5.2 Xx Xxxxxxx shall indemnify and keep indemnified on a continuing basis
Xxxxxx and the Company from and against all losses, costs, damages,
liabilities, fines, judgments, expenses, proceedings and demands which
Xxxxxx and/or the Company may suffer, incur or pay as a result of any
claim (including, but not limited to, claims for redundancy payments,
protective awards, or compensation for unfair dismissal but excluding
damages for wrongful dismissal) by Xxx Xxxxxxx as an employee of the
Company.
6 Limitation of Warranty liability
6.1 The provisions of this paragraph shall operate to limit the liability
of the Vendors under or in connection with the Warranties and
references to "such liabilities" shall be construed accordingly. The
parties agree as follows:
6.1.1 no such liabilities shall attach to the Vendors unless the aggregate
amount of such liabilities shall exceed the total sum of (pound)1,000
but if such liabilities shall exceed that sum the Vendors shall be
liable for the whole of such liabilities and not merely for the
excess;
6.1.2 the aggregate amount of such liabilities shall not exceed
(pound)24,600;
6.1.3 claims against the Vendors in relation to the Warranties shall be
wholly barred and unenforceable unless written particulars of such
claims (giving reasonable details of the specific matter or claim in
respect of which such claims are made so far as then known to Xxxxxx)

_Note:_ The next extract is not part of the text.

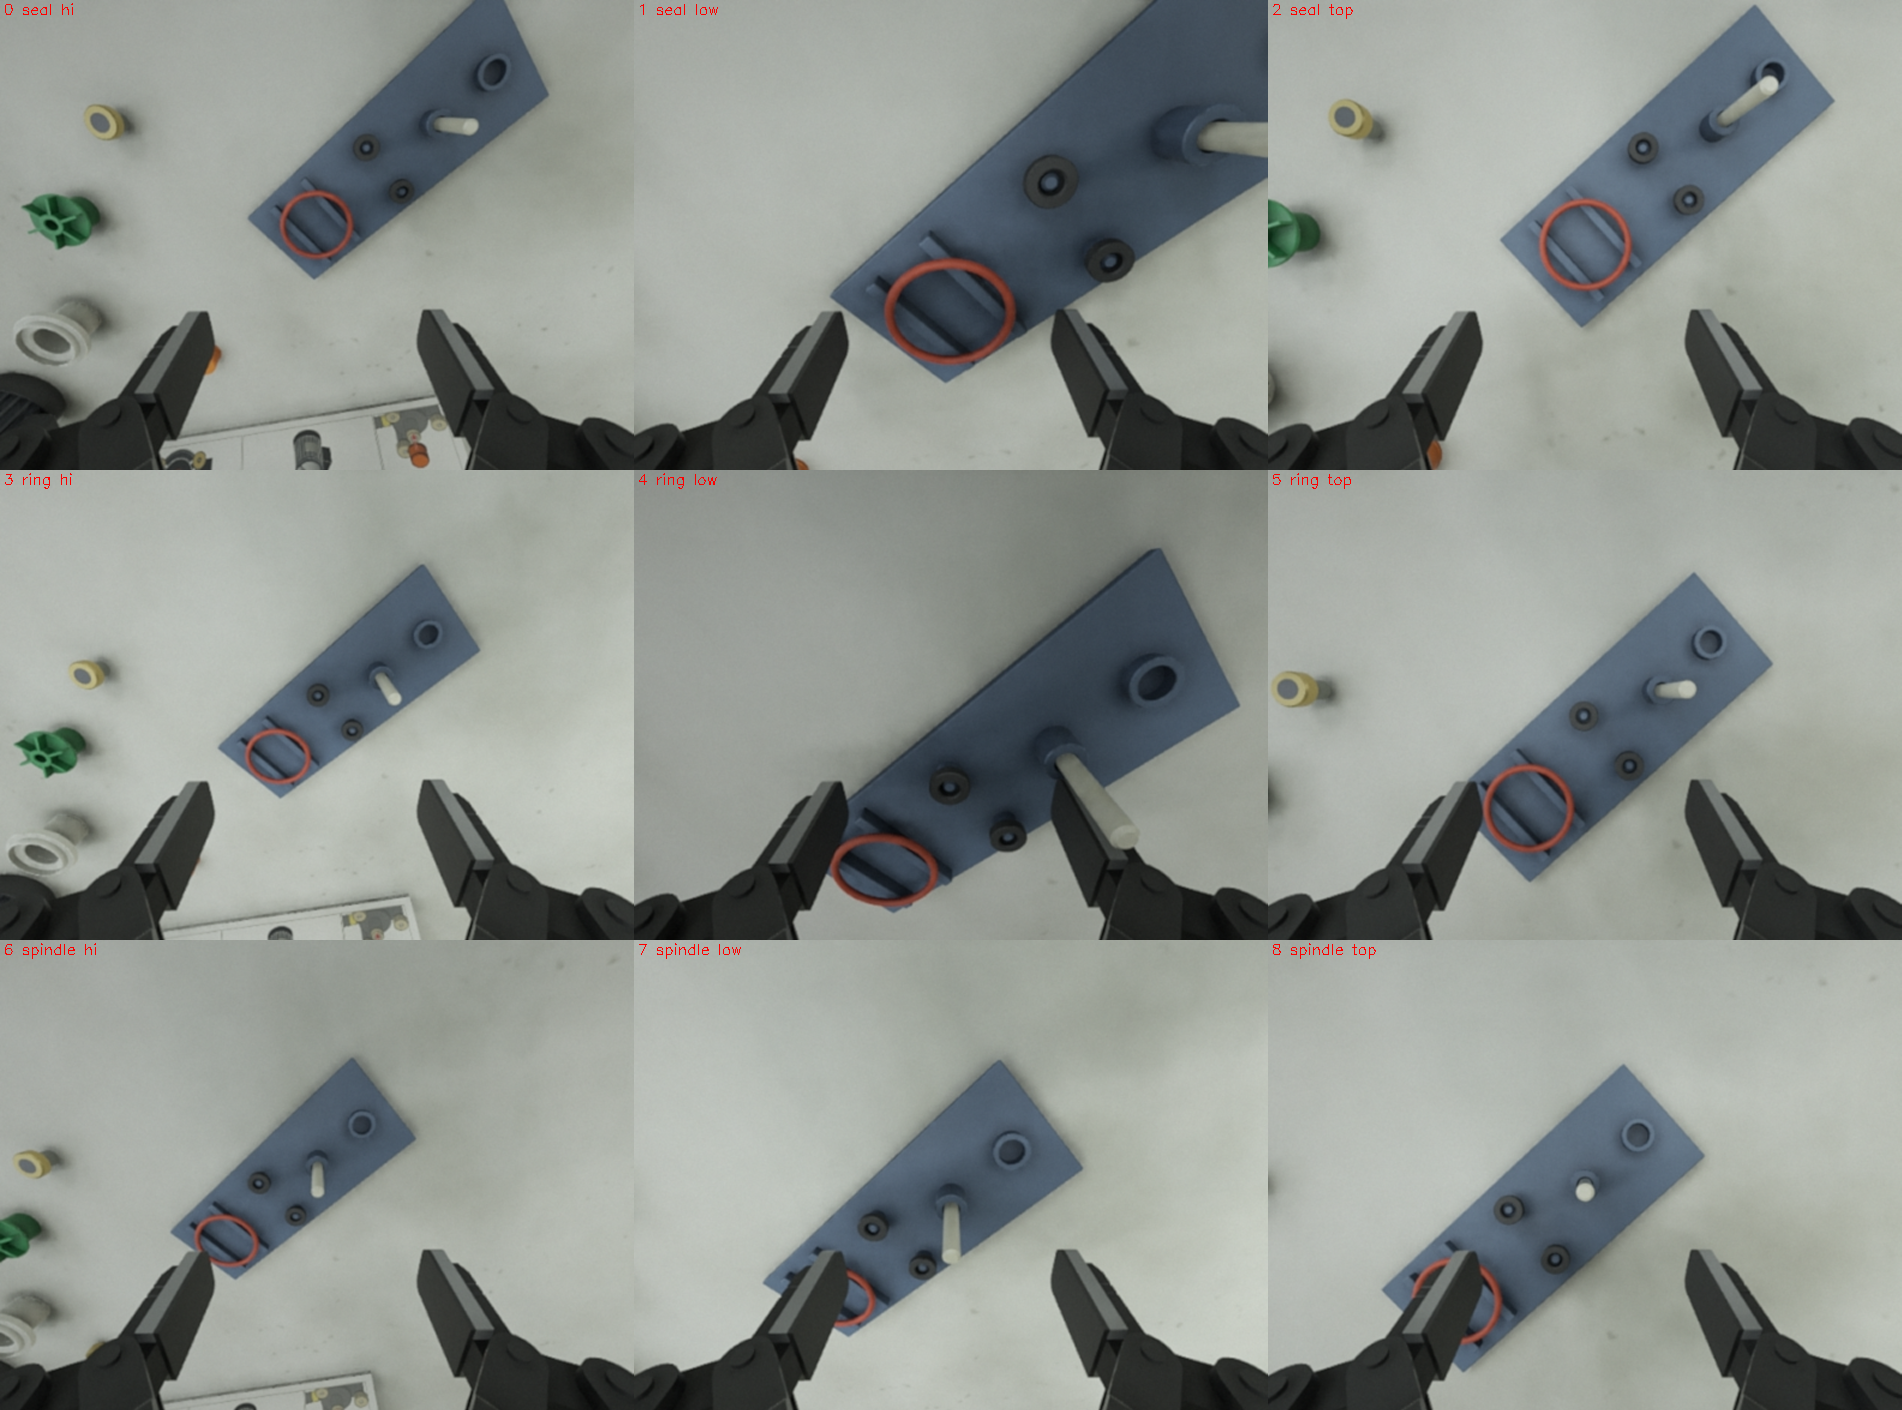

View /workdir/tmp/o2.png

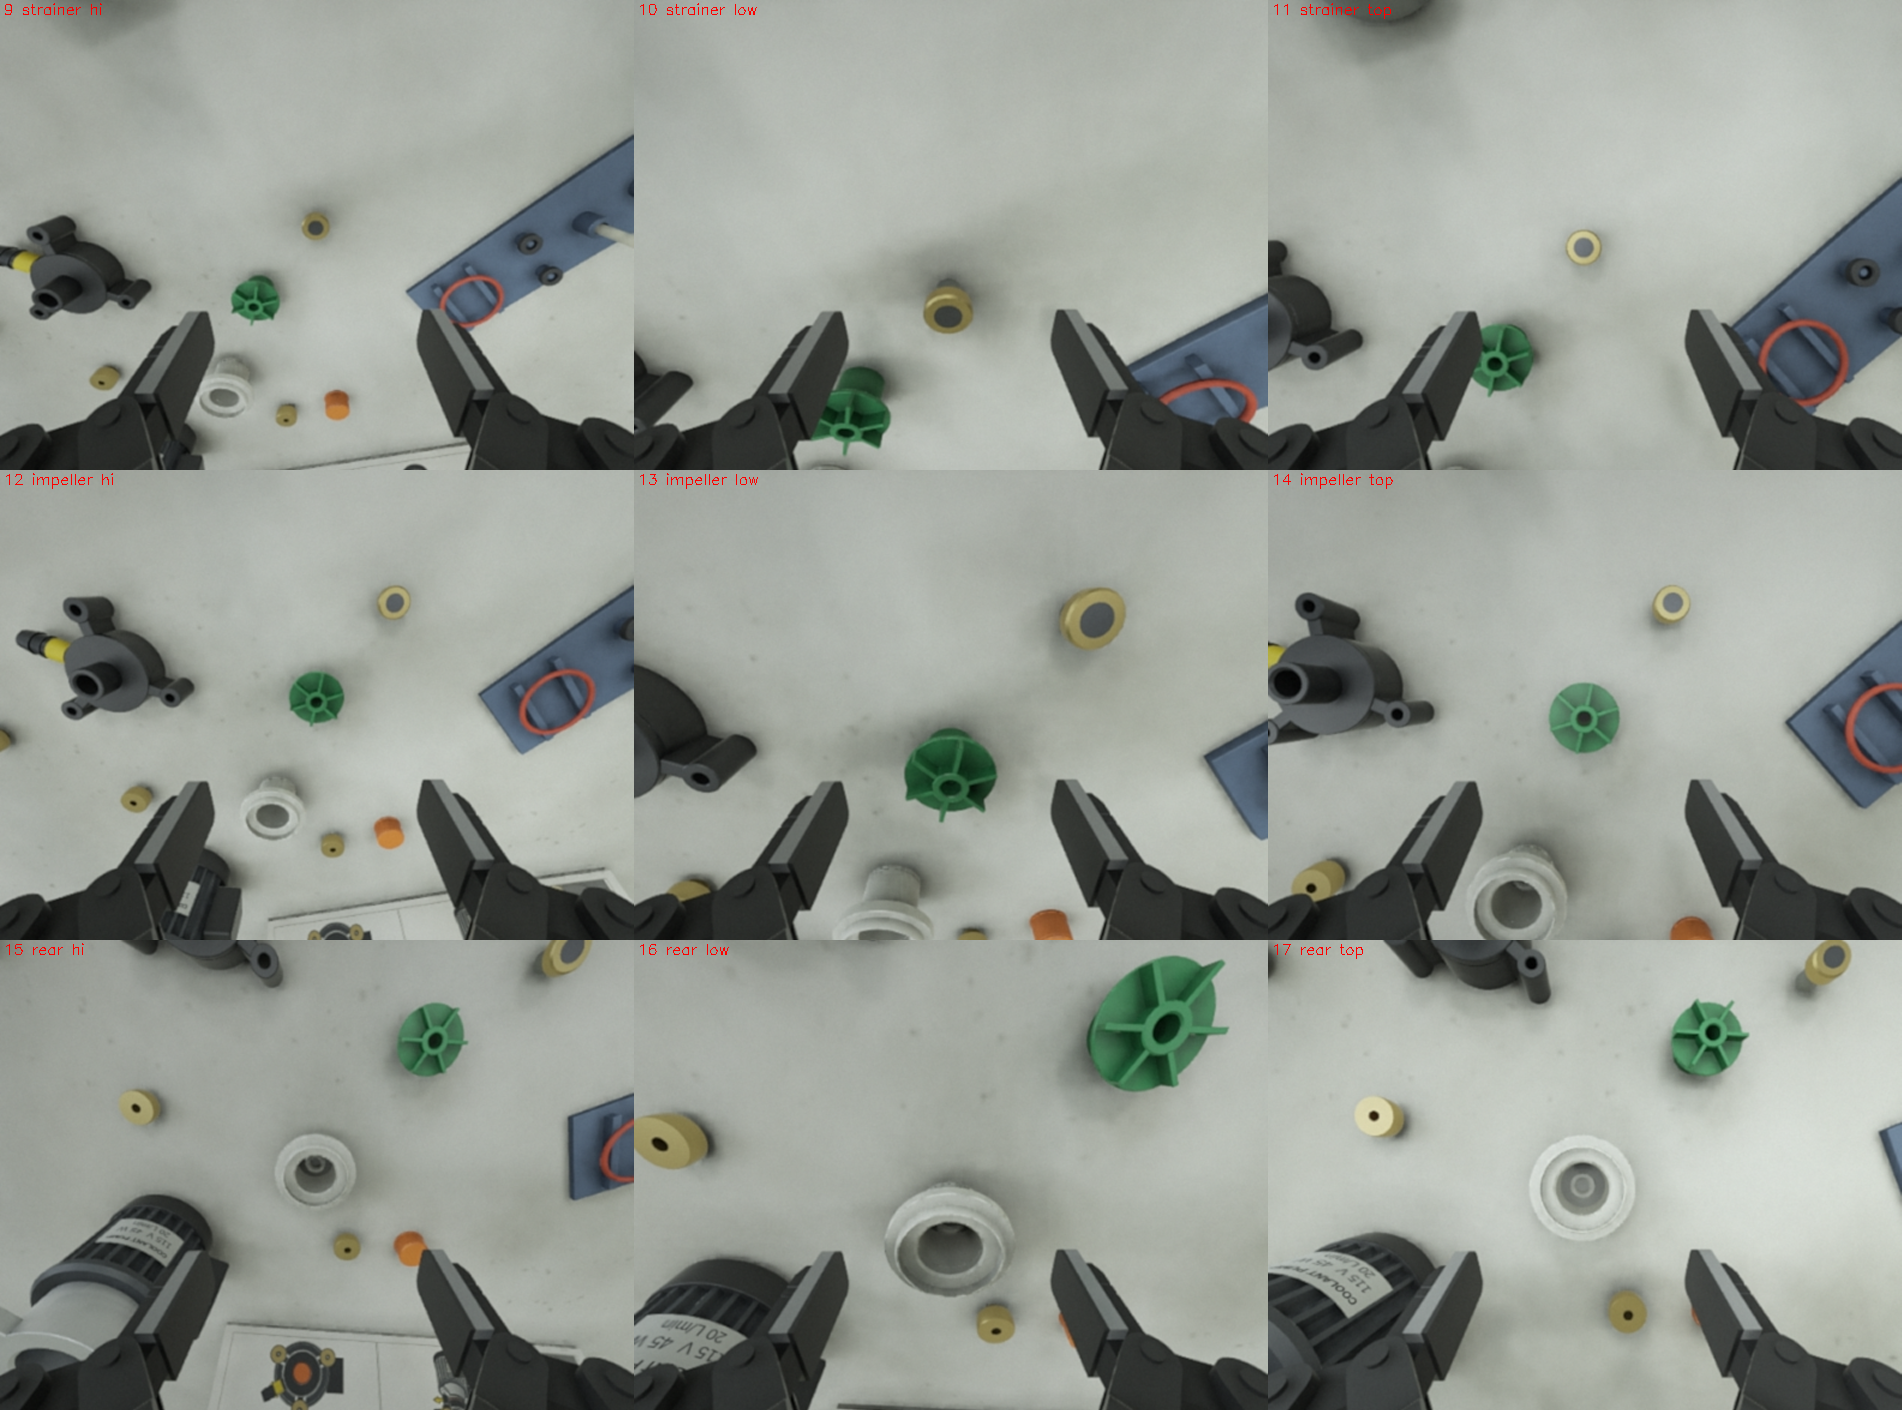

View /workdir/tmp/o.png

shall have been given to the Vendors prior to the first anniversary of
this agreement; and
6.1.4 if the Vendors make any payment by way of damages for breach of the
Warranties and within twelve months of the making of the relevant
payment the Company or Xxxxxx receives any benefit otherwise than from
the Vendors which would not have been received but for the
circumstances giving rise to the claim in respect of which the damages
payment was made, Xxxxxx shall, once it or the Company, as the case
may be, has received such benefit, forthwith repay to the Vendors an
amount equal to the lesser of (a) the amount of such benefit and (b)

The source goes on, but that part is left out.